MCP reduces this complexity by providing an abstraction layer where models see a standard catalog of tools, with signatures and descriptions that follow the same pattern.
It is no longer necessary to adapt each agent’s behavior to the idiosyncrasies of each API, since your agents work with MCP descriptions, and the servers encapsulate the specific logic.
Consolidation of security and governance
The security of your assets tends to fragment when multiple agents interact with different APIs.

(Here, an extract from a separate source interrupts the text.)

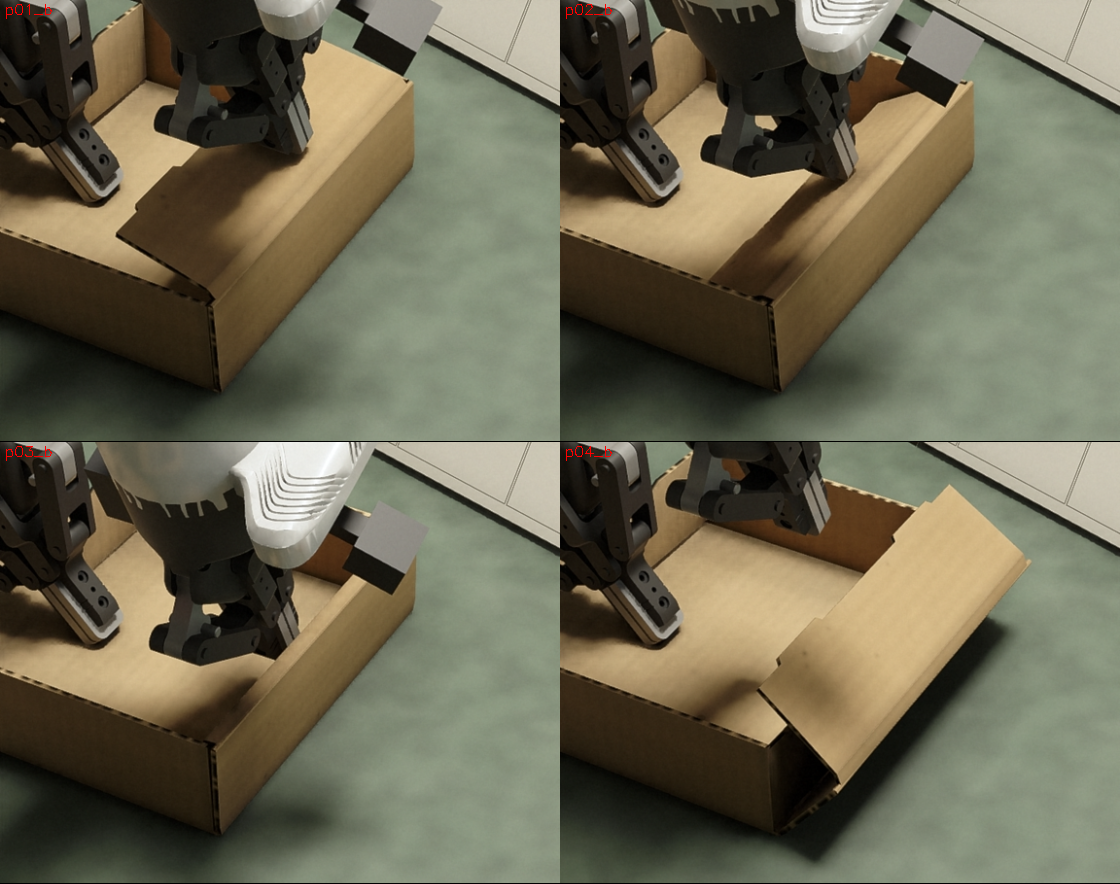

Each integration has its own way of handling credentials, permissions, and logs, which makes governance and traceability more difficult.
The Model Context Protocol allows you to centralize that logic again in MCP servers, which act as a control layer where you define what each model can do, in what context, and under what conditions.
From a governance perspective, this means:
- Consistent policies for access to sensitive data and critical operations, without replicating rules across dozens of different integrations.
- Unified auditing of what each agent did, which tools it invoked, and with what parameters, facilitating regulatory compliance.
- A clear path to introduce human approvals in high-risk operations without breaking the overall automation flow.
Accelerated experimentation
Once your stack incorporates MCP, experimenting stops being synonymous with large investments in integration projects every time you want to test a provider or a new type of agent.
With this approach, you can register new tools in an MCP server, expose them to the catalog that models see, and start testing flows with real impact in a matter of days, not months.
This enables a continuous R&D dynamic: you iterate on prompts, agent roles, and tool compositions within the same protocol and observability framework.
For your business, the result is a renewable capacity to test hypotheses at a very low marginal cost without compromising the stability of the existing core.